A regular dose of all these approaches works for most children. Some will learn faster than others, as in everything else in life. But the slower ones will still learn. Yet having the right attitude is essential. The most memorable sentence in the article is the Molly Woodworth quote:  “[Reading] influences every aspect of your life." Let’s keep our eyes on the prize. Learn as much as you can about all three theories, draw your own conclusions, and read. 


Friday, August 09, 2019

The Value of Reading

Whether you are a first grader or a seasoned businessperson, reading is the first step in developing your writing skills for at least nine reasons.

1. Reading expands vocabulary. Different fields, genres, and writers have their own vocabulary. Developing writers who read eclectically can learn from these differences to advance their command of language.


2. Reading uncovers various writing styles. Writers can learn a lot from studying content organization, sentence structure, sentence and paragraph length, and punctuation usage. Looking purposefully at different styles of respected writers gives developing writers greater strategic choices.

3. Reading stimulates the mind. Reading demands more from the mind than watching television, playing video games, or ambling through the mall. It is an abstract task requiring deep concentration to retain what the author conveys. This skill transfers to writing in  vital ways.

4. Reading improves general knowledge. Global information is limitless, so reading exposes writers to endless possibilities. Transforming just a fragment of that data into a dramatic narrative or an incisive polemic is what makes a writer. 

5. Reading heightens critical thinking skills.

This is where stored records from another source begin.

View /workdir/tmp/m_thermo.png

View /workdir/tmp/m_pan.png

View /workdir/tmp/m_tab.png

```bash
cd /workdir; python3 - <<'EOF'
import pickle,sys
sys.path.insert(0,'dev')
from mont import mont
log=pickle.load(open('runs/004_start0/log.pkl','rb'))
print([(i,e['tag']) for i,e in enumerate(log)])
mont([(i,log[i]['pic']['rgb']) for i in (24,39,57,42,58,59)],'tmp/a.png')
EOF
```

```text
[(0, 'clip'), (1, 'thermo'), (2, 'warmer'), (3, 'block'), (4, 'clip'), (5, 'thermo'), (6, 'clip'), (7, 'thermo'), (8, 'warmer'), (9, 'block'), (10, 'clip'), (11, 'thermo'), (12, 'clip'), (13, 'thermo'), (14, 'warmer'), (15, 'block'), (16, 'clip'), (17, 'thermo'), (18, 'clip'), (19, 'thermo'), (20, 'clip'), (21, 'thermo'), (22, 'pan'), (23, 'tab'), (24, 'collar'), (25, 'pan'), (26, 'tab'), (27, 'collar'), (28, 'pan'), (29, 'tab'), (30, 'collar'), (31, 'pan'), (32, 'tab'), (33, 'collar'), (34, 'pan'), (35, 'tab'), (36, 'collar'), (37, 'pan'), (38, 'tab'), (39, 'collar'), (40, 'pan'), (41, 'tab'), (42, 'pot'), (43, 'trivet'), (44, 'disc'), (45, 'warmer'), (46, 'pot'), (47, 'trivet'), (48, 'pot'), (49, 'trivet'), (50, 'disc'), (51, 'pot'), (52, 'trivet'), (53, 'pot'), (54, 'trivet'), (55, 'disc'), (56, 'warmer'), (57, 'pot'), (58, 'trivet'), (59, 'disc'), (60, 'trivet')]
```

The more writers read, the more they'll find conflicting evidence, forcing them to draw their own conclusions. They can do so only by serious reflection, exhaustive research, in-depth analysis, and thoughtful summationsthe very skills they must use as writers.

6. Reading sharpens creativity. Since readers have to picture what they're reading, they must use their imagination. Exercising their mind in such a way gives them more efficient and effective access to that imaginative part of their mind when they need to write.

7. Reading inspires writing. Getting excited about a piece of writing can motivate readers to write something of their own, just as watching a favorite athlete might inspire amateurs to get on a court or field to engage in some sporting heroics of their own.

8. Reading cultivates awareness of the world. Readers are bound to come across new opinions about the world, some that reinforce their beliefs, others that create new beliefs, and still others that may reverse their beliefs. This open-mindedness will add to the depth of a developing writer's toolbox. 

9. Reading adds immeasurable value to quality of life. Reading is the thing we do to forget we're waiting for our doctor's appointment or standing in a line at the post office or being placed on an interminable hold by a service technician. Reading is a great escape from other troubles, a singular way of leaving the immediate aggravations of the world for an alternative one that may turn us to get a new idea, take a note of it, and write our next sentence. 

So if you want to be a better writer, read, read, read.